Wenatchee School District Helped Multilingual Learners Find Their Voice

How real-time speaking feedback turned stagnant scores into a two-thirds exit rate from ELD services

Wenatchee School District logo
1,700

Multilingual Students

Minutes in C2L

66%

Reclassification Rate

Table of contents

Background & Context

Wenatchee School District in Washington State serves approximately 7,000 students across 12 schools. Multilingual learners — largely Hispanic — make up about 25% of the student population, roughly 1,700 students.

The district is deeply committed to celebrating bilingualism and ensuring equitable opportunities for every learner. Brittany Hacho, the district's PK–12 English Language Development Trainer, supports multilingual students across the entire system.

"I get to focus on helping our multilingual learners... and supporting our staff on how to create the best educational environment for them."

— Brittany Hacho, PK–12 ELD Trainer, Wenatchee School District

Even before implementing Summit K12, Hacho had prioritized academic fluency — promoting student discourse, visual scaffolds, and structured small-group conversation throughout the district.

The Challenge

When Wenatchee analyzed their WIDA assessment data, they found a persistent problem: speaking scores were stagnant. Students weren't gaining oral fluency at the rate the district had hoped for.

"We realized that our speaking scores were stagnant. We were not seeing any growth."

— Brittany Hacho

The WIDA testing timeline made matters worse. Testing happens in February, but results don't come back until late May. By the time teachers had data, the school year was nearly over. Students were heading into assessments without clear guidance — and without confidence.

The district needed a way to monitor speaking practice and provide targeted feedback at scale, without waiting months for results.

The Search for a Better Solution

Wenatchee needed something that could close the gap between instruction and assessment — a tool that gave teachers real-time feedback on speaking performance and helped students understand exactly what stronger speaking required.

After learning about Connect to Literacy™ at a conference, the district launched a pilot. The results were immediate. Teachers could sit with a student, administer a speaking practice task, and receive AI-supported scoring and personalized guidance on the spot — no waiting, no guesswork.

The Solution

Wenatchee targeted students in grades four through six. Teachers helped students understand what proficiency actually looked like — and gave them the feedback to get there.

"You said five words... the prompt was expecting two to three sentences. You need to talk a little bit more."

— Wenatchee teacher, coaching a student in real time

Students practiced again and again, reviewed results immediately, and acted on feedback right away. They could see — clearly — what happened when they pushed themselves to say more.
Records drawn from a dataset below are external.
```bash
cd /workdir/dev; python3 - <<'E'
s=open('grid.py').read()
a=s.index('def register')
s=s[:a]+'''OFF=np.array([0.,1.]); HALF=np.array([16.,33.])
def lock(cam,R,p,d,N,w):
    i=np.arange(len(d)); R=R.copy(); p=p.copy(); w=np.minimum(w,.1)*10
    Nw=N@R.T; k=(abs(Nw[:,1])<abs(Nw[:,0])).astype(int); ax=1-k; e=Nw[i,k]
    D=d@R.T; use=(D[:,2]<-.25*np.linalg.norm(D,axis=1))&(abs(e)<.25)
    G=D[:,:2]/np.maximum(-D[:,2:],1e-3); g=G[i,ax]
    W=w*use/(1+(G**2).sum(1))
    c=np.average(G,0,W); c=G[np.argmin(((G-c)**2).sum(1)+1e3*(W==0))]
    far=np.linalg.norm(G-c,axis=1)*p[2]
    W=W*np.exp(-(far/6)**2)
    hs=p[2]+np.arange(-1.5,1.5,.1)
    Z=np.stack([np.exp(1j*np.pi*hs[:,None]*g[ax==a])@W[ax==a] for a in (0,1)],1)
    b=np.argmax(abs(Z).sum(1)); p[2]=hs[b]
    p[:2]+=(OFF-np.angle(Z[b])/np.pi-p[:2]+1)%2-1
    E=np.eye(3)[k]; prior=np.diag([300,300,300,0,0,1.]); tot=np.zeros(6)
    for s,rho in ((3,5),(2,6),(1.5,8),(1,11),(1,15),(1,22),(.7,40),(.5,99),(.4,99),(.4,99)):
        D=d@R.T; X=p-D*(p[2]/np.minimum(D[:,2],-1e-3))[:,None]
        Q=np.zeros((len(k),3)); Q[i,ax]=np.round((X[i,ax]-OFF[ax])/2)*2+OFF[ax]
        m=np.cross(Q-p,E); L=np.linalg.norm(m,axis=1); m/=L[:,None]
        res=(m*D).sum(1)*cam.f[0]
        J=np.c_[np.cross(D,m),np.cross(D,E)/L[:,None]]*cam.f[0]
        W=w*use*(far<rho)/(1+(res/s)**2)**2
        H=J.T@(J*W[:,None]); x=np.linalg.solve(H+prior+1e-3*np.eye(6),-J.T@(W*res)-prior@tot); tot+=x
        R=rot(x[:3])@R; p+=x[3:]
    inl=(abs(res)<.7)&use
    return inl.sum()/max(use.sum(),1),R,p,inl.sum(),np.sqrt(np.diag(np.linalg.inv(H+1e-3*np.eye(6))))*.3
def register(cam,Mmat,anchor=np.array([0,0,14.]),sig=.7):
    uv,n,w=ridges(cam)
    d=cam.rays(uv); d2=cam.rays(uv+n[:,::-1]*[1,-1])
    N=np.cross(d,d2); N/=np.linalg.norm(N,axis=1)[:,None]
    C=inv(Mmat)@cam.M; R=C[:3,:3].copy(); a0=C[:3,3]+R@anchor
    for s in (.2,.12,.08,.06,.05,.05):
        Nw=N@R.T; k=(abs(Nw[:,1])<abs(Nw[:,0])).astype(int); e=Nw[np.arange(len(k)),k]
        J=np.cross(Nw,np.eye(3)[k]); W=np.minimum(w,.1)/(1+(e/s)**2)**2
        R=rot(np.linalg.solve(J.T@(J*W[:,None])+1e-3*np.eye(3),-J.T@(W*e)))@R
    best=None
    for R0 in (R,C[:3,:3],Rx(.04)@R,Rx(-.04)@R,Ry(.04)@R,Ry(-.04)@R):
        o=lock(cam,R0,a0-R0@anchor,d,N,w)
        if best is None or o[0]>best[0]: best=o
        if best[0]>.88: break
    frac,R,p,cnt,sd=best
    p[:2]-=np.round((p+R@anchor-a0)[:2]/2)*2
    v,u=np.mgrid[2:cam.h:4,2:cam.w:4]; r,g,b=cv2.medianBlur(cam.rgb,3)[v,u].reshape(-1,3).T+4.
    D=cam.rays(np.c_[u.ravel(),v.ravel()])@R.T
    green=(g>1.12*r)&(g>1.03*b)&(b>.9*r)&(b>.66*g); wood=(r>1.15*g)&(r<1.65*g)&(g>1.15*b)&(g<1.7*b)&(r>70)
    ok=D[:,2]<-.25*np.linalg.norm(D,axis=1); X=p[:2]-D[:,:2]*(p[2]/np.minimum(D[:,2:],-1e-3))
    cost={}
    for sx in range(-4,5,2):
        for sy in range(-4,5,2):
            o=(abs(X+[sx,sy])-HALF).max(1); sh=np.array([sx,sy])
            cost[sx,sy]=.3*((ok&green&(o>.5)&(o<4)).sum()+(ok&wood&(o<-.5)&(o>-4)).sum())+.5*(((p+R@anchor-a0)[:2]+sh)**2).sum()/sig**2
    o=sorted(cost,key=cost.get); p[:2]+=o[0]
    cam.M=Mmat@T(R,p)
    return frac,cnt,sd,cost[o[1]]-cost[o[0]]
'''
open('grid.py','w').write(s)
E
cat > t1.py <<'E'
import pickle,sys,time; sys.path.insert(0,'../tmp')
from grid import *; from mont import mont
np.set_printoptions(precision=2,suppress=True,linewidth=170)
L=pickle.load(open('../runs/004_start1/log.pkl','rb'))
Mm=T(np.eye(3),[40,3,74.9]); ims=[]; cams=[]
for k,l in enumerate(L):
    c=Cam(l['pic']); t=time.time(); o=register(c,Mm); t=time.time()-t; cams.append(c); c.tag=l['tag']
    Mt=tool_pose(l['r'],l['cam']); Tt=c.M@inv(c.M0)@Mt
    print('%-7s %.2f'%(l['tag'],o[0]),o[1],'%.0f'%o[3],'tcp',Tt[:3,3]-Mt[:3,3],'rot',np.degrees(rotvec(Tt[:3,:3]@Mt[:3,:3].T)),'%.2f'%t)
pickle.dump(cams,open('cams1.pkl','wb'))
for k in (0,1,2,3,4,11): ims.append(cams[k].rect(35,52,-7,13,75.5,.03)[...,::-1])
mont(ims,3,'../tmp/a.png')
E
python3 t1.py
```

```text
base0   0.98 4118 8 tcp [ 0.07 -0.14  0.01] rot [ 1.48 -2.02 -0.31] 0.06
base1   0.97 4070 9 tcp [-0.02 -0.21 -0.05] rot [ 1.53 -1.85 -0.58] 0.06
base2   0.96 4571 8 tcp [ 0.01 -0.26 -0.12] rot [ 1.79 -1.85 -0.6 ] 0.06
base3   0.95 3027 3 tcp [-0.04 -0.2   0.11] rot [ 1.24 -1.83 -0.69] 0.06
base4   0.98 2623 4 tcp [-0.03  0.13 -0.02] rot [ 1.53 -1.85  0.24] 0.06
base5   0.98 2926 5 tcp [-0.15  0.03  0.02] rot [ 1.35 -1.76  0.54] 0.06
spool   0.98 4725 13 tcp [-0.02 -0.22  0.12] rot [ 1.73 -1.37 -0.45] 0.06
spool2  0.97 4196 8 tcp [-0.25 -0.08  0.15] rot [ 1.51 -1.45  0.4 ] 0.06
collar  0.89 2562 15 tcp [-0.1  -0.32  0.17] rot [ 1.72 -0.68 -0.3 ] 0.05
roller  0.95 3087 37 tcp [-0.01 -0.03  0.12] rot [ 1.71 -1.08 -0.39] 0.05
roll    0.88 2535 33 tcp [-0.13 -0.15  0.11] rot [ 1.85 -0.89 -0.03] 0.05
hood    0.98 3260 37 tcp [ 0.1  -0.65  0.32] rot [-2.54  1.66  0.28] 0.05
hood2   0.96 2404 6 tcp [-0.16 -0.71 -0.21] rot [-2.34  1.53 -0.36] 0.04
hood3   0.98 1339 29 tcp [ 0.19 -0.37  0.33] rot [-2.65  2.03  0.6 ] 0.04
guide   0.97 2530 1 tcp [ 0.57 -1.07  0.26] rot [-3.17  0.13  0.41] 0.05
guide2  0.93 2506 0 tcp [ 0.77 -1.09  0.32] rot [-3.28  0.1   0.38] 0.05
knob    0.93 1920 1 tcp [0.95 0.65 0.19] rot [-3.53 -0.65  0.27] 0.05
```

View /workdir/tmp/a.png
"Oh wow, when I do this, I score higher."

— Wenatchee student

The impact was dramatic. Two-thirds of all targeted multilingual learners exited ELD services. Even students who didn't fully exit showed significant growth, and the district came away with a clear roadmap for continued development.

One fourth-grade student became a symbol of the shift. He had been quiet and anxious about learning English. By the end of the year, he was the one asking his teacher to pull him for practice.

"I'm ready. Are you pulling me today?"

— Wenatchee fourth-grade student

Most Impactful Features

  • Immediate, WIDA-aligned speaking feedback that closes the data gap
  • AI-supported scoring that makes progress monitoring scalable for teachers
  • Personalized learning plans adjusted to address individual growth areas
  • Structured speaking practice that builds academic language output
  • Real-time visibility that shifts student mindset from anxiety to pride

Ongoing Partnership and Support

Wenatchee didn't just improve speaking outcomes — they changed how students felt about the assessment experience. WIDA shifted from something students feared to something they looked forward to.

"It's not something they have to do. It's something they get to do... they get to show off their bilingual superpowers."

— Brittany Hacho

Summit K12 helped Wenatchee learners find their voice — and the confidence to use it. That shift, from quiet and anxious to proud and prepared, is exactly the kind of outcome that lasts long after a test score fades.